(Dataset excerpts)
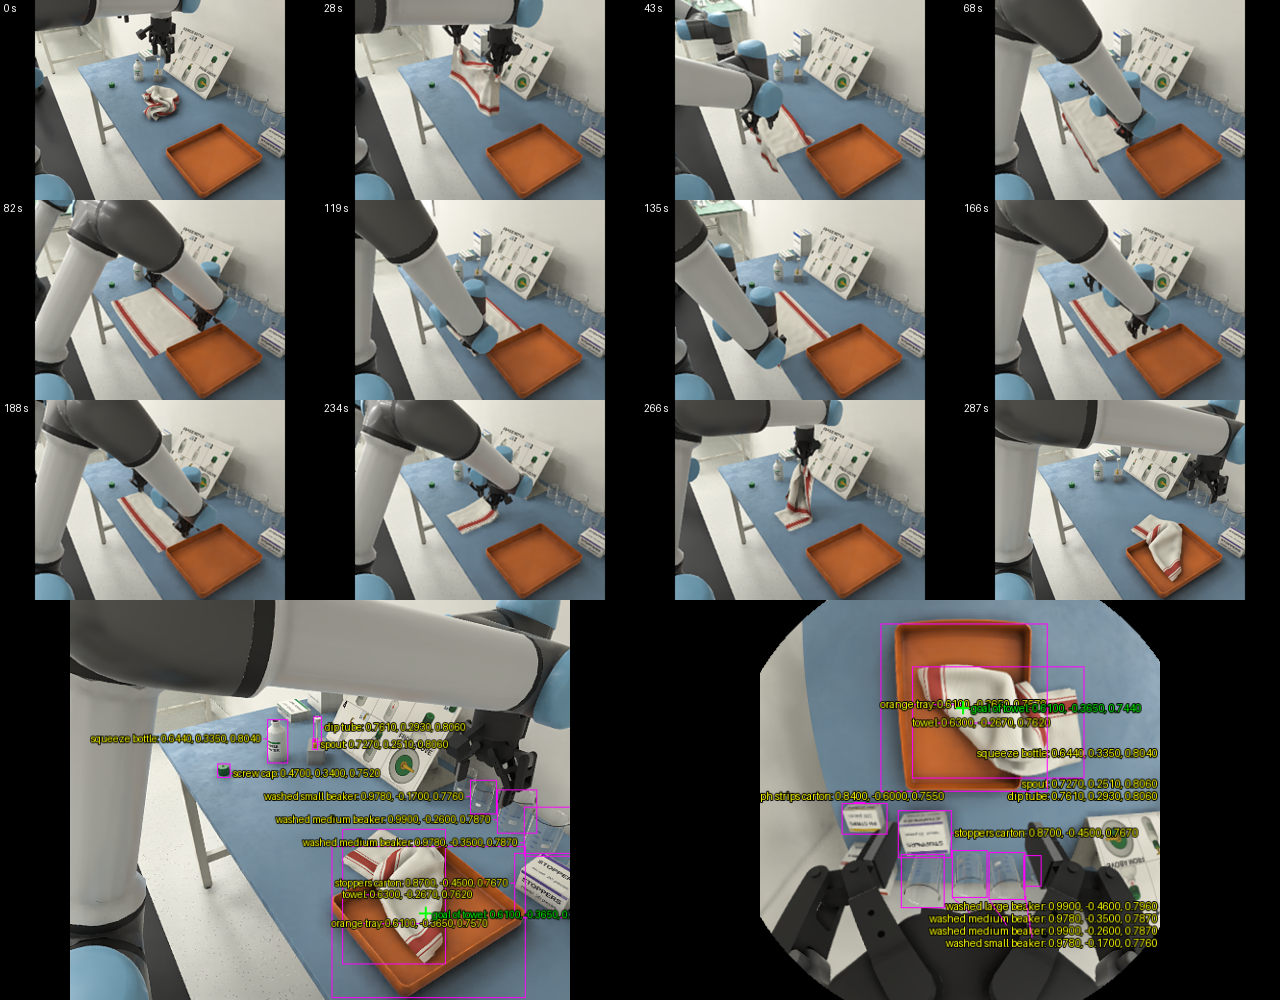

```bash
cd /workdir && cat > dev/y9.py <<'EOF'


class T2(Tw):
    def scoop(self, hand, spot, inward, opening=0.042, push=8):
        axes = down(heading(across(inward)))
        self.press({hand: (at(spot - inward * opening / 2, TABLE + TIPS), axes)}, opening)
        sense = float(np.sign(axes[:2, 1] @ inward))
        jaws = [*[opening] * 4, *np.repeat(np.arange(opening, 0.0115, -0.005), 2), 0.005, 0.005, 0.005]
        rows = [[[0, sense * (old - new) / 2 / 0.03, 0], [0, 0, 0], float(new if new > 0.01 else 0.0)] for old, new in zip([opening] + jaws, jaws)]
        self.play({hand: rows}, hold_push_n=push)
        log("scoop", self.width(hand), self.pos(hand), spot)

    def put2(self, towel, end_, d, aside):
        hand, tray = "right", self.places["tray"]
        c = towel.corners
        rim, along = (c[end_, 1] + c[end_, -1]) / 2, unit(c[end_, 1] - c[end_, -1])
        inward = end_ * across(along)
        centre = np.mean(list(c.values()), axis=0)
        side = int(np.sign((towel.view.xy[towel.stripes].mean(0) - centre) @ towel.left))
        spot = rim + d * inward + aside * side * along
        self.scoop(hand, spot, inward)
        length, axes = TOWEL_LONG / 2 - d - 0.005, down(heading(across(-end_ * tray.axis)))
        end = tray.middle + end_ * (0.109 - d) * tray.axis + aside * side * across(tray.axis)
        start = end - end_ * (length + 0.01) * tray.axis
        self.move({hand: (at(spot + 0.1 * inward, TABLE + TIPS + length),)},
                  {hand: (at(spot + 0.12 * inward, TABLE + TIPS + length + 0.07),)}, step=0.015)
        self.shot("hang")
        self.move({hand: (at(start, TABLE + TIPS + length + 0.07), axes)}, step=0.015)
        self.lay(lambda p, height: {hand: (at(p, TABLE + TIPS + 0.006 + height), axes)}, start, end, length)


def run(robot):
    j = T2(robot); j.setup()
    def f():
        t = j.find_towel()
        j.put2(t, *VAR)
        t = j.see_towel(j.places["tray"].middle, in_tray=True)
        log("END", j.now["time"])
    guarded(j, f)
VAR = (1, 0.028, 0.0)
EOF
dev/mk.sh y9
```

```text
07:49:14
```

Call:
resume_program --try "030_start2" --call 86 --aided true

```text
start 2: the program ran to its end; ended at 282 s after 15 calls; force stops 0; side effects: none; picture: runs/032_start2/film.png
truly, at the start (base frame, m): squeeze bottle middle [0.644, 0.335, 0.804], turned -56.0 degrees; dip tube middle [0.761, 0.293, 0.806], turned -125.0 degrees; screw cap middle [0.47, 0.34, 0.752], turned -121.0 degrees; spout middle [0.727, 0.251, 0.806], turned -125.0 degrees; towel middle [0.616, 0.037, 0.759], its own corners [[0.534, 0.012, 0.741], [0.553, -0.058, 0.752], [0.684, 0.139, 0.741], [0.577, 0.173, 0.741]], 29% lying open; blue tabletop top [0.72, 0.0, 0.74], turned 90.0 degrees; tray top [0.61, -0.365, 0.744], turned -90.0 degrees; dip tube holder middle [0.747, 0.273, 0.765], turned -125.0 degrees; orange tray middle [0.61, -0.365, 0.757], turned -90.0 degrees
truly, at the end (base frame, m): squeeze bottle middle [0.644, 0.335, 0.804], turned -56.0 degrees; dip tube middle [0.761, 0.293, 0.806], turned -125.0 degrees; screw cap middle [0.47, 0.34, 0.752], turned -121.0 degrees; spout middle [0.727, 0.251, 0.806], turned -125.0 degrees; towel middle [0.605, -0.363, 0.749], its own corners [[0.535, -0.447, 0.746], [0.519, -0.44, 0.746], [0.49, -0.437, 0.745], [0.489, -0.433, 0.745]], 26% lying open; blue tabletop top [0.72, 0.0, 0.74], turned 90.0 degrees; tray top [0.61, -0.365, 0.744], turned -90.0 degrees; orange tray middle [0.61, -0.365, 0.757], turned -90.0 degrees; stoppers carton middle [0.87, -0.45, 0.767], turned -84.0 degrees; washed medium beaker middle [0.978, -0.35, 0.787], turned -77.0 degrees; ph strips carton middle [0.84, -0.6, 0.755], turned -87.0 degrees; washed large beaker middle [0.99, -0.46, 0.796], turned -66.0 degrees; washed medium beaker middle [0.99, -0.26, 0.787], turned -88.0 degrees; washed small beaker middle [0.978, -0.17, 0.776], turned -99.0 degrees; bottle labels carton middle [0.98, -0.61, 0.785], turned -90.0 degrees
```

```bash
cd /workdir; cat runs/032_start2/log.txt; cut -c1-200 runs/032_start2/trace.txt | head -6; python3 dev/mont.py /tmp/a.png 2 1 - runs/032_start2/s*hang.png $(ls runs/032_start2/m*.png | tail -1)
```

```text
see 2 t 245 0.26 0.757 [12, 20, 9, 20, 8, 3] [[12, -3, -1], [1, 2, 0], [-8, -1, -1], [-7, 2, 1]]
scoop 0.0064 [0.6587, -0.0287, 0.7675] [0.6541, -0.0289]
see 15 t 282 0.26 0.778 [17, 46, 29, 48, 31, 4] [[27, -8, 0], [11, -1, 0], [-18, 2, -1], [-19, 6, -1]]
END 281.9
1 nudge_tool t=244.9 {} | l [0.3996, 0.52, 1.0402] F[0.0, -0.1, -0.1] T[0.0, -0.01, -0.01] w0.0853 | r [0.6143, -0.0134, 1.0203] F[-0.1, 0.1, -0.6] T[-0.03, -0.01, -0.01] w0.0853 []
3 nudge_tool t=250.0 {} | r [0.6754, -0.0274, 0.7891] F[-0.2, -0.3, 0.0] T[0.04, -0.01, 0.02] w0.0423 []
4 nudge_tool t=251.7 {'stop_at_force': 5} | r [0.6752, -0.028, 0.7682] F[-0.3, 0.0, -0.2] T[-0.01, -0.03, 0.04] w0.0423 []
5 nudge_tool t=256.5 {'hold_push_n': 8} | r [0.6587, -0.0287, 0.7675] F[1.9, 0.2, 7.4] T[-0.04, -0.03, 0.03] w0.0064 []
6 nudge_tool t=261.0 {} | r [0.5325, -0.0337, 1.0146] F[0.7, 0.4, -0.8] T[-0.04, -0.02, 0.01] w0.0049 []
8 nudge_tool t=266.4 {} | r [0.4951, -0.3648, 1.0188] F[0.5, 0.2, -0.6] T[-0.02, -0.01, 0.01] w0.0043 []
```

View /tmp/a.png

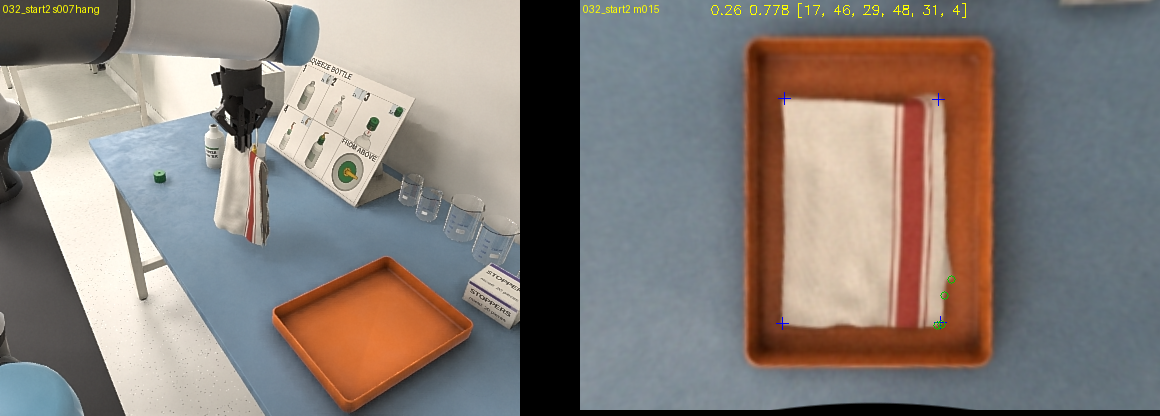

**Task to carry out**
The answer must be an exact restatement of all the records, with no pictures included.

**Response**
```bash
cd /workdir && cat > dev/y9.py <<'EOF'


class T2(Tw):
    def scoop(self, hand, spot, inward, opening=0.042, push=8):
        axes = down(heading(across(inward)))
        self.press({hand: (at(spot - inward * opening / 2, TABLE + TIPS), axes)}, opening)
        sense = float(np.sign(axes[:2, 1] @ inward))
        jaws = [*[opening] * 4, *np.repeat(np.arange(opening, 0.0115, -0.005), 2), 0.005, 0.005, 0.005]
        rows = [[[0, sense * (old - new) / 2 / 0.03, 0], [0, 0, 0], float(new if new > 0.01 else 0.0)] for old, new in zip([opening] + jaws, jaws)]
        self.play({hand: rows}, hold_push_n=push)
        log("scoop", self.width(hand), self.pos(hand), spot)

    def put2(self, towel, end_, d, aside):
        hand, tray = "right", self.places["tray"]
        c = towel.corners
        rim, along = (c[end_, 1] + c[end_, -1]) / 2, unit(c[end_, 1] - c[end_, -1])
        inward = end_ * across(along)
        centre = np.mean(list(c.values()), axis=0)
        side = int(np.sign((towel.view.xy[towel.stripes].mean(0) - centre) @ towel.left))
        spot = rim + d * inward + aside * side * along
        self.scoop(hand, spot, inward)
        length, axes = TOWEL_LONG / 2 - d - 0.005, down(heading(across(-end_ * tray.axis)))
        end = tray.middle + end_ * (0.109 - d) * tray.axis + aside * side * across(tray.axis)
        start = end - end_ * (length + 0.01) * tray.axis
        self.move({hand: (at(spot + 0.1 * inward, TABLE + TIPS + length),)},
                  {hand: (at(spot + 0.12 * inward, TABLE + TIPS + length + 0.07),)}, step=0.015)
        self.shot("hang")
        self.move({hand: (at(start, TABLE + TIPS + length + 0.07), axes)}, step=0.015)
        self.lay(lambda p, height: {hand: (at(p, TABLE + TIPS + 0.006 + height), axes)}, start, end, length)


def run(robot):
    j = T2(robot); j.setup()
    def f():
        t = j.find_towel()
        j.put2(t, *VAR)
        t = j.see_towel(j.places["tray"].middle, in_tray=True)
        log("END", j.now["time"])
    guarded(j, f)
VAR = (1, 0.028, 0.0)
EOF
dev/mk.sh y9
```

```text
07:49:14
```

Call:
resume_program --try "030_start2" --call 86 --aided true

```text
start 2: the program ran to its end; ended at 282 s after 15 calls; force stops 0; side effects: none; picture: runs/032_start2/film.png
truly, at the start (base frame, m): squeeze bottle middle [0.644, 0.335, 0.804], turned -56.0 degrees; dip tube middle [0.761, 0.293, 0.806], turned -125.0 degrees; screw cap middle [0.47, 0.34, 0.752], turned -121.0 degrees; spout middle [0.727, 0.251, 0.806], turned -125.0 degrees; towel middle [0.616, 0.037, 0.759], its own corners [[0.534, 0.012, 0.741], [0.553, -0.058, 0.752], [0.684, 0.139, 0.741], [0.577, 0.173, 0.741]], 29% lying open; blue tabletop top [0.72, 0.0, 0.74], turned 90.0 degrees; tray top [0.61, -0.365, 0.744], turned -90.0 degrees; dip tube holder middle [0.747, 0.273, 0.765], turned -125.0 degrees; orange tray middle [0.61, -0.365, 0.757], turned -90.0 degrees
truly, at the end (base frame, m): squeeze bottle middle [0.644, 0.335, 0.804], turned -56.0 degrees; dip tube middle [0.761, 0.293, 0.806], turned -125.0 degrees; screw cap middle [0.47, 0.34, 0.752], turned -121.0 degrees; spout middle [0.727, 0.251, 0.806], turned -125.0 degrees; towel middle [0.605, -0.363, 0.749], its own corners [[0.535, -0.447, 0.746], [0.519, -0.44, 0.746], [0.49, -0.437, 0.745], [0.489, -0.433, 0.745]], 26% lying open; blue tabletop top [0.72, 0.0, 0.74], turned 90.0 degrees; tray top [0.61, -0.365, 0.744], turned -90.0 degrees; orange tray middle [0.61, -0.365, 0.757], turned -90.0 degrees; stoppers carton middle [0.87, -0.45, 0.767], turned -84.0 degrees; washed medium beaker middle [0.978, -0.35, 0.787], turned -77.0 degrees; ph strips carton middle [0.84, -0.6, 0.755], turned -87.0 degrees; washed large beaker middle [0.99, -0.46, 0.796], turned -66.0 degrees; washed medium beaker middle [0.99, -0.26, 0.787], turned -88.0 degrees; washed small beaker middle [0.978, -0.17, 0.776], turned -99.0 degrees; bottle labels carton middle [0.98, -0.61, 0.785], turned -90.0 degrees
```

```bash
cd /workdir; cat runs/032_start2/log.txt; cut -c1-200 runs/032_start2/trace.txt | head -6; python3 dev/mont.py /tmp/a.png 2 1 - runs/032_start2/s*hang.png $(ls runs/032_start2/m*.png | tail -1)
```

```text
see 2 t 245 0.26 0.757 [12, 20, 9, 20, 8, 3] [[12, -3, -1], [1, 2, 0], [-8, -1, -1], [-7, 2, 1]]
scoop 0.0064 [0.6587, -0.0287, 0.7675] [0.6541, -0.0289]
see 15 t 282 0.26 0.778 [17, 46, 29, 48, 31, 4] [[27, -8, 0], [11, -1, 0], [-18, 2, -1], [-19, 6, -1]]
END 281.9
1 nudge_tool t=244.9 {} | l [0.3996, 0.52, 1.0402] F[0.0, -0.1, -0.1] T[0.0, -0.01, -0.01] w0.0853 | r [0.6143, -0.0134, 1.0203] F[-0.1, 0.1, -0.6] T[-0.03, -0.01, -0.01] w0.0853 []
3 nudge_tool t=250.0 {} | r [0.6754, -0.0274, 0.7891] F[-0.2, -0.3, 0.0] T[0.04, -0.01, 0.02] w0.0423 []
4 nudge_tool t=251.7 {'stop_at_force': 5} | r [0.6752, -0.028, 0.7682] F[-0.3, 0.0, -0.2] T[-0.01, -0.03, 0.04] w0.0423 []
5 nudge_tool t=256.5 {'hold_push_n': 8} | r [0.6587, -0.0287, 0.7675] F[1.9, 0.2, 7.4] T[-0.04, -0.03, 0.03] w0.0064 []
6 nudge_tool t=261.0 {} | r [0.5325, -0.0337, 1.0146] F[0.7, 0.4, -0.8] T[-0.04, -0.02, 0.01] w0.0049 []
8 nudge_tool t=266.4 {} | r [0.4951, -0.3648, 1.0188] F[0.5, 0.2, -0.6] T[-0.02, -0.01, 0.01] w0.0043 []
```

View /tmp/a.png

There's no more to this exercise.